An. S., il Giornale 20/6/2013, 20 giugno 2013
LA FORMULA DEL 3% PUO’ FRUTTARE 17 MILIARDI
Al massimo mezzo punto di Pil. Sette o otto miliardi, da spendere in poche selezionate operazioni oppure 17 miliardi da utilizzare per lo sviluppo, lavoro e fisco?
All’esterno non appare, anche perché il governo preferisce giocare a carte coperte fino al Consiglio europeo di fine mese. Ma gli spazi per andare un po’ oltre i limiti europei favorire la crescita ci sono. E non da oggi. Sul tesoretto che si libererà grazie all’uscita dell’Italia dalla procedura di infrazione si era scatenata già qualche settimana uno scontro tra due filosofie che investe le cifre e anche la destinazione delle risorse che arriveranno nel 2014.
C’è una versione minima e il ragionamento è questo. Non siamo più nella lista dei cattivi e Bruxelles ci concede spesa in deficit, secondo lo stesso meccanismo utilizzato nel 2013 per il pagamento dei debiti della pubblica amministrazione. Ma il prossimo anno da un rapporto tra disavanzo e Pil ufficiale del 1,8% potremo arrivare al massimo al 2,3%-2,5%, per rispettare gli impegni sul pareggio strutturale di bilancio.
Secondo l’altra concezione, quella più ottimistica, nessuno vuole limitarci al 2,3%, nemmeno i partner europei più rigoristi ci potranno impedire di ripetere quello che è stato fatto nel 2013 per pagare i debiti della Pa verso i privati. «Possiamo arrivare al 2,9%», assicura una qualificata fonte del governo. Anche perché paesi ben più pesanti del nostro, come la Francia, sono sopra la soglia del 3% e hanno ottenuto più tempo per tornare sotto il limite che noi già rispettiamo.
Secondo questo ragionamento ci sarebbe quindi uno 0,6% di Pil in più da spendere rispetto alle previsioni. E non è poco. Sono, all’incirca, altri 9-10 miliardi di euro che portano la cifra complessiva intorno ai 16-17 miliardi di euro. Cifra che potrebbe aumentare per i progetti cofinanziati dalla Ue. Sempre che - e questo è un altro argomento di chi sostiene la versione minima, quella dei 7 o meno miliardi - le previsioni di crescita e di deficit siano rispettate.

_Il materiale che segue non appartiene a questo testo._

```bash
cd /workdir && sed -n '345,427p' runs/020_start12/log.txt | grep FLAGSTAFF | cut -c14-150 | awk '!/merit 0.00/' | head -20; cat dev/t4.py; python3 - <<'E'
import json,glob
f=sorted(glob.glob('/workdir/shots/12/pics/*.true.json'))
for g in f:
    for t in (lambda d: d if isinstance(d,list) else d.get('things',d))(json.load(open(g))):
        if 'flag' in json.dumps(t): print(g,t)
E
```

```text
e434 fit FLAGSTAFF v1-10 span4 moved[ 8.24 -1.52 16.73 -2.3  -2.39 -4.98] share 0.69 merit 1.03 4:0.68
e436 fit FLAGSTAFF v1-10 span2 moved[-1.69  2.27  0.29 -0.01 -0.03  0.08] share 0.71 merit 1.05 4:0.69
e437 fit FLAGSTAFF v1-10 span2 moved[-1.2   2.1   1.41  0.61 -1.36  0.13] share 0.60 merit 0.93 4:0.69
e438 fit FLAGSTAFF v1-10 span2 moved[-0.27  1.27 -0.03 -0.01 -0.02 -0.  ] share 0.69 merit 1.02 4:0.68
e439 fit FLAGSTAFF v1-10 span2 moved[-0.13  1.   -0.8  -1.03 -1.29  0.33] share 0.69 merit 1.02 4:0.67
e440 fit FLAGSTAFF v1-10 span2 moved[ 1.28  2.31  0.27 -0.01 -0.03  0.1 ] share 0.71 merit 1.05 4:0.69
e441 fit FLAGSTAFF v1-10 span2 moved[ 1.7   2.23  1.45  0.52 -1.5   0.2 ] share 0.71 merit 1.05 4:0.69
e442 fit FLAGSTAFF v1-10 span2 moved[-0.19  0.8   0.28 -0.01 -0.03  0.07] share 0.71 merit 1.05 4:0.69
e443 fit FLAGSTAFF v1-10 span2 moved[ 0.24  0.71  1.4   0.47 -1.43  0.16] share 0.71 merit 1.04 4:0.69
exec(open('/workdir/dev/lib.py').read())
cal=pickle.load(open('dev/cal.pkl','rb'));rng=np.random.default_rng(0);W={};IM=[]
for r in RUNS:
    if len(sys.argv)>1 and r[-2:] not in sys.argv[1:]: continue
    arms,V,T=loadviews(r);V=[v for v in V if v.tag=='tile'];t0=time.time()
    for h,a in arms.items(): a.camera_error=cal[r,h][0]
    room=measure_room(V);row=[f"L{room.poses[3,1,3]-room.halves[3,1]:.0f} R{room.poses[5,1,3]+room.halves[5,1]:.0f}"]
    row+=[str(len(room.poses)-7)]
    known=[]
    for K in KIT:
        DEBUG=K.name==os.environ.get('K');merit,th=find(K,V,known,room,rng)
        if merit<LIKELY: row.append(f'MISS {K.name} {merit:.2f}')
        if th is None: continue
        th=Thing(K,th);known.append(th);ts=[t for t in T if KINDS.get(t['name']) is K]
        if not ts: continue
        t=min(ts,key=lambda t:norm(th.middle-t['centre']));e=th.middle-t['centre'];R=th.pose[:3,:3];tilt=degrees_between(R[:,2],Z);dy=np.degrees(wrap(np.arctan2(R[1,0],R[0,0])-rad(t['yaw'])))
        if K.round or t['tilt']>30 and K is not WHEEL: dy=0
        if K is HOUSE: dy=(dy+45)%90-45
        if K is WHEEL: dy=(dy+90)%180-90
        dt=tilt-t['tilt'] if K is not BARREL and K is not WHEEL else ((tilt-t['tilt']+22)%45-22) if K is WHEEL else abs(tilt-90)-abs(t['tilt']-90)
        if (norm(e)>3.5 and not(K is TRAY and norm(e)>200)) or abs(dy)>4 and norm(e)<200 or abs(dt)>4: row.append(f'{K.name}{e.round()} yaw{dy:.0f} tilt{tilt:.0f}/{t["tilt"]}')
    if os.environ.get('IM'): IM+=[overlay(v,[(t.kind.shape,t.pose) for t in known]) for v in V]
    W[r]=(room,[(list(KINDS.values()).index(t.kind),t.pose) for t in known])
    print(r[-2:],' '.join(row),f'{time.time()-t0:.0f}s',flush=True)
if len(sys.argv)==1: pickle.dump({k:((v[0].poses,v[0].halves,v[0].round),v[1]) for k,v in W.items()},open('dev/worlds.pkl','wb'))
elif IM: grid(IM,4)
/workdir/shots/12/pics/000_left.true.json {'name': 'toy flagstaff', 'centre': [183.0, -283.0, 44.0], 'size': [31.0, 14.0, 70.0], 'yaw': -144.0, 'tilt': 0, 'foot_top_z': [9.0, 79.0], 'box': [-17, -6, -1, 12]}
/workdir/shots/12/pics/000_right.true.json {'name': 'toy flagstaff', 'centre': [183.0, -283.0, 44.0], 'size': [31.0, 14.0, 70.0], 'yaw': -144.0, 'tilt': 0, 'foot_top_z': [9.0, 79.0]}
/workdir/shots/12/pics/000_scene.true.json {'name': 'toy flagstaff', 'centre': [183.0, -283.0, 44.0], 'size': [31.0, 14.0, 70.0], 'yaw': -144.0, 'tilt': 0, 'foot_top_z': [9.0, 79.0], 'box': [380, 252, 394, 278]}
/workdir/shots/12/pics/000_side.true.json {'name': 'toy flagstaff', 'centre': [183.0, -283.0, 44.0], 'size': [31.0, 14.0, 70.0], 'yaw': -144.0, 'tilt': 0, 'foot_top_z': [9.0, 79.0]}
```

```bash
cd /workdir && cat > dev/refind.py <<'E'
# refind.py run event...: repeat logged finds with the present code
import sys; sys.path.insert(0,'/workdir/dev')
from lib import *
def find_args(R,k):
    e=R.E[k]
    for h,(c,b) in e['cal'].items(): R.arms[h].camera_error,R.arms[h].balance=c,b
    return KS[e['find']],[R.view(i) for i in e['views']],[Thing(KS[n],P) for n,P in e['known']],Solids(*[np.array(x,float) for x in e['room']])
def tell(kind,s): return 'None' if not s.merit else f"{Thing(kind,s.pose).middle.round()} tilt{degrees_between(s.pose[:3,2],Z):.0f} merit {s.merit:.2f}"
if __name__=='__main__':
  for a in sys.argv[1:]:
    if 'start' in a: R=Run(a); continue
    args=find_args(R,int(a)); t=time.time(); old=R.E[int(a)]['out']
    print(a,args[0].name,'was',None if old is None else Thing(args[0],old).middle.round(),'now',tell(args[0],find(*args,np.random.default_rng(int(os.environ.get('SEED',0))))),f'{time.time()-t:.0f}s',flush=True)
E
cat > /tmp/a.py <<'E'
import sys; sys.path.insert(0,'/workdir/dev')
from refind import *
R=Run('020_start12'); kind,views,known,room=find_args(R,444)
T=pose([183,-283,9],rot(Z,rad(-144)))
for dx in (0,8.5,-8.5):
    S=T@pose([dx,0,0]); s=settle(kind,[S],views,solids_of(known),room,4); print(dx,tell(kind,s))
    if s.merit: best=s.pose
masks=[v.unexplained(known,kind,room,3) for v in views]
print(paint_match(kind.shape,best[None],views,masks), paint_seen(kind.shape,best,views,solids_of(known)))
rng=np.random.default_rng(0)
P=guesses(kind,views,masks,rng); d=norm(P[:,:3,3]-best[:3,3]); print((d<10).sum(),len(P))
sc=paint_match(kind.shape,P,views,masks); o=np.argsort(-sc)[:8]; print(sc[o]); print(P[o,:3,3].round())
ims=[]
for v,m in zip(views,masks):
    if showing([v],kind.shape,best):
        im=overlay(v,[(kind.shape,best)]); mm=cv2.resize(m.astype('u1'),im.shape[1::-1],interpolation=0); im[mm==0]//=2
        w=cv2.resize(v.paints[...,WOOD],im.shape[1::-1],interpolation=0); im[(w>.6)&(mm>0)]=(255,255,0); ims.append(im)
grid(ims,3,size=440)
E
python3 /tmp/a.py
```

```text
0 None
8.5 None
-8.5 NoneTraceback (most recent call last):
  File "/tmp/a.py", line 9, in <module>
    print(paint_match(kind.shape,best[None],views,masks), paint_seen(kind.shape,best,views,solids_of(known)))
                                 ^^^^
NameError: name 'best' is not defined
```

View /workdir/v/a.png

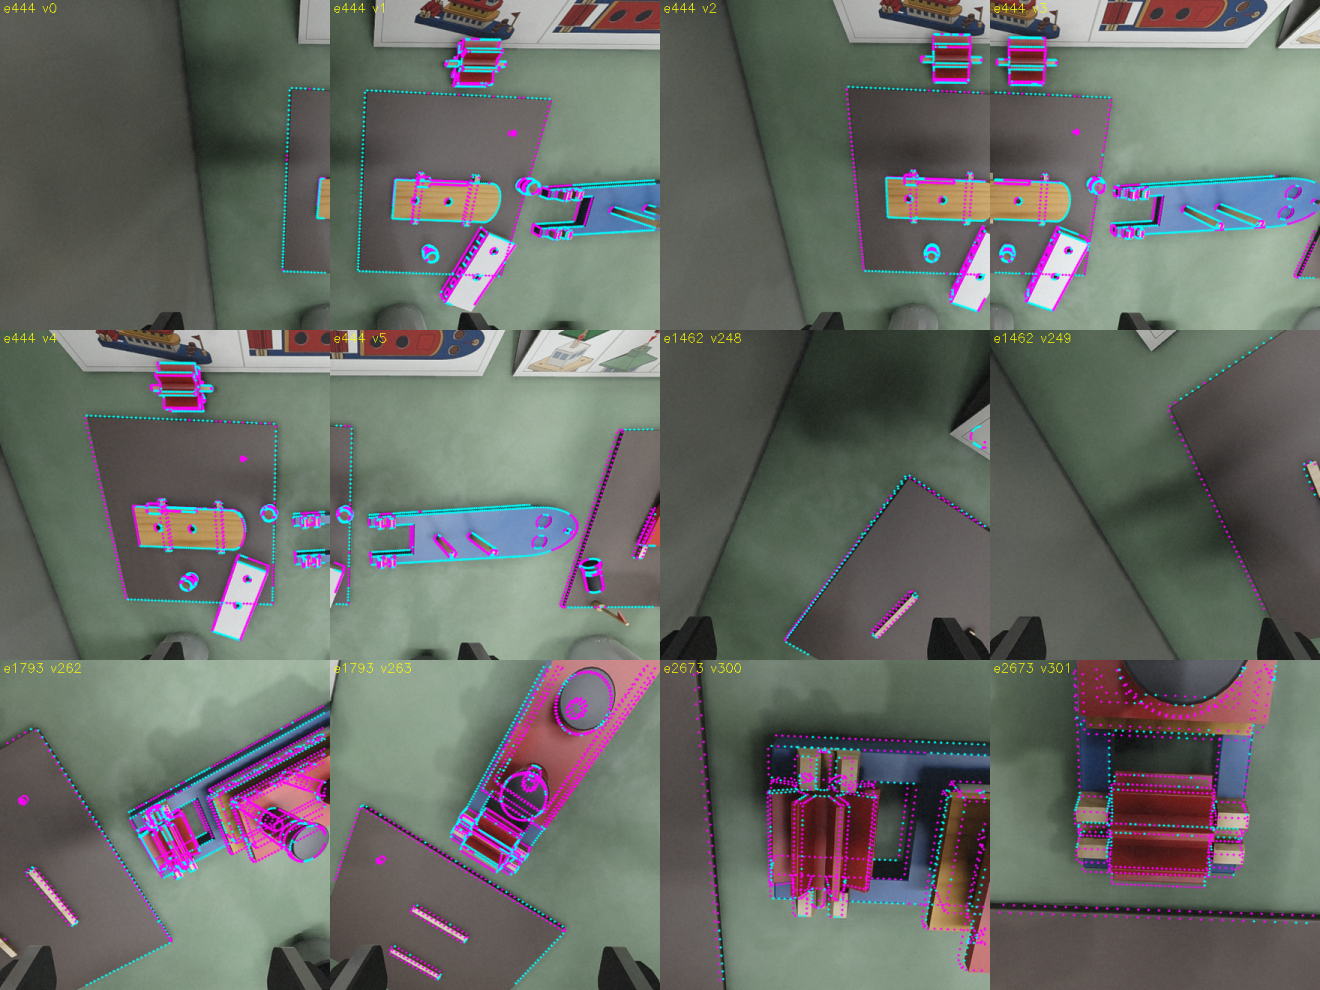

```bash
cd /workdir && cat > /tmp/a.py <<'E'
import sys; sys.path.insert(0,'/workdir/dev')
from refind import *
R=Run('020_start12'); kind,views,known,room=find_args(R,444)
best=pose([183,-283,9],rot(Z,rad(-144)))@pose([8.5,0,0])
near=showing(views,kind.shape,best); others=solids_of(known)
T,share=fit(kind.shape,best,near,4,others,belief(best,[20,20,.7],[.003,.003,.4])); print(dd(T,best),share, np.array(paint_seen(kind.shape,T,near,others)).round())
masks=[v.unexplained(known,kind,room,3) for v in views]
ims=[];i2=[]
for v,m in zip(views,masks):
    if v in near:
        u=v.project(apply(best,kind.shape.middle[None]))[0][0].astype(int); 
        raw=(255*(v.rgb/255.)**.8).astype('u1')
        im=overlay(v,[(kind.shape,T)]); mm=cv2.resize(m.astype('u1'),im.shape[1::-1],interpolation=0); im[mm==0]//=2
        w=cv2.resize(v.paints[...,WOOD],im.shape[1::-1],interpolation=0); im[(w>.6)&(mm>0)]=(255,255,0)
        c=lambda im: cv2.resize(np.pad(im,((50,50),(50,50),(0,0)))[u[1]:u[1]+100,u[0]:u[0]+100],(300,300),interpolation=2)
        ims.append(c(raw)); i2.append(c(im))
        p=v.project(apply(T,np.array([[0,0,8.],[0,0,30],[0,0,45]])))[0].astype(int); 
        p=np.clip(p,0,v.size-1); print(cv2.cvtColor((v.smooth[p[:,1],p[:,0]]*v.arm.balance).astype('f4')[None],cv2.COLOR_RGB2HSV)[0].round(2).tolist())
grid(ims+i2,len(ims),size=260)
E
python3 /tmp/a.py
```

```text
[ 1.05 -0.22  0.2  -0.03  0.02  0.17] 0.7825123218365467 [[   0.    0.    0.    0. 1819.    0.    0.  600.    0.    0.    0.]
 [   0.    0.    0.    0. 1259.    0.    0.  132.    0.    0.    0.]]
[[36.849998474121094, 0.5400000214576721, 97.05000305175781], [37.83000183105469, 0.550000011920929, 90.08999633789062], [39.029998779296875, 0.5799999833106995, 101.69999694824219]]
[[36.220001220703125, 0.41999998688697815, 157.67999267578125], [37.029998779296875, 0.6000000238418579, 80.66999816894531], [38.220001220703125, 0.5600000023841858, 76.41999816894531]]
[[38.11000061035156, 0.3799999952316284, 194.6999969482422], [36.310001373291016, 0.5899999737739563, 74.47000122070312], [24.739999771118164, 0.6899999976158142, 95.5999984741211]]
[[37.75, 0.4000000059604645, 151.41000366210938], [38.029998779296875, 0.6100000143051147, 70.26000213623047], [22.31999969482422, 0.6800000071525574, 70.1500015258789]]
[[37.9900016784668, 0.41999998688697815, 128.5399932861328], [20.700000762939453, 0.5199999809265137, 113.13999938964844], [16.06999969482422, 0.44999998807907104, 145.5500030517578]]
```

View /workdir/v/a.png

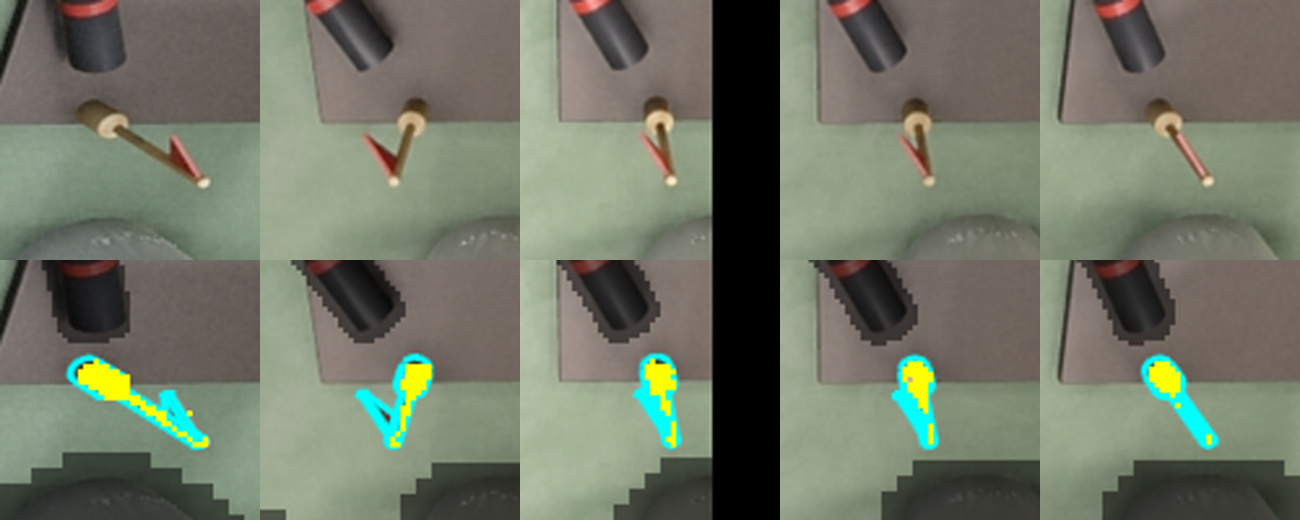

Altro fronte è appunto quello dell’utilizzo delle risorse. Allo stato è escluso che possano andare al taglio del cuneo fiscale, che stanno chiedendo a gran voce gli industriali (Confindustria ha chiesto una terapia d’urto da 12 miliardi solo nel 2014) e il Pdl, che vorrebbe l’azzeramento di tasse e contributi per le nuove assunzioni. L’Europa, è la tesi di Palazzo Chigi, non ci permette di tagliare le tasse. Al massimo ci fa cofinanziare progetti europei per i giovani e quelli per investimenti produttivi, che comunque,in seconda battuta, favoriscono l’occupazione. Il punto è che anche sul «come» verranno spese le risorse, l’Italia dovrà trattare. E fare valere le proprie ragioni, come del resto fanno gli altri partner europei.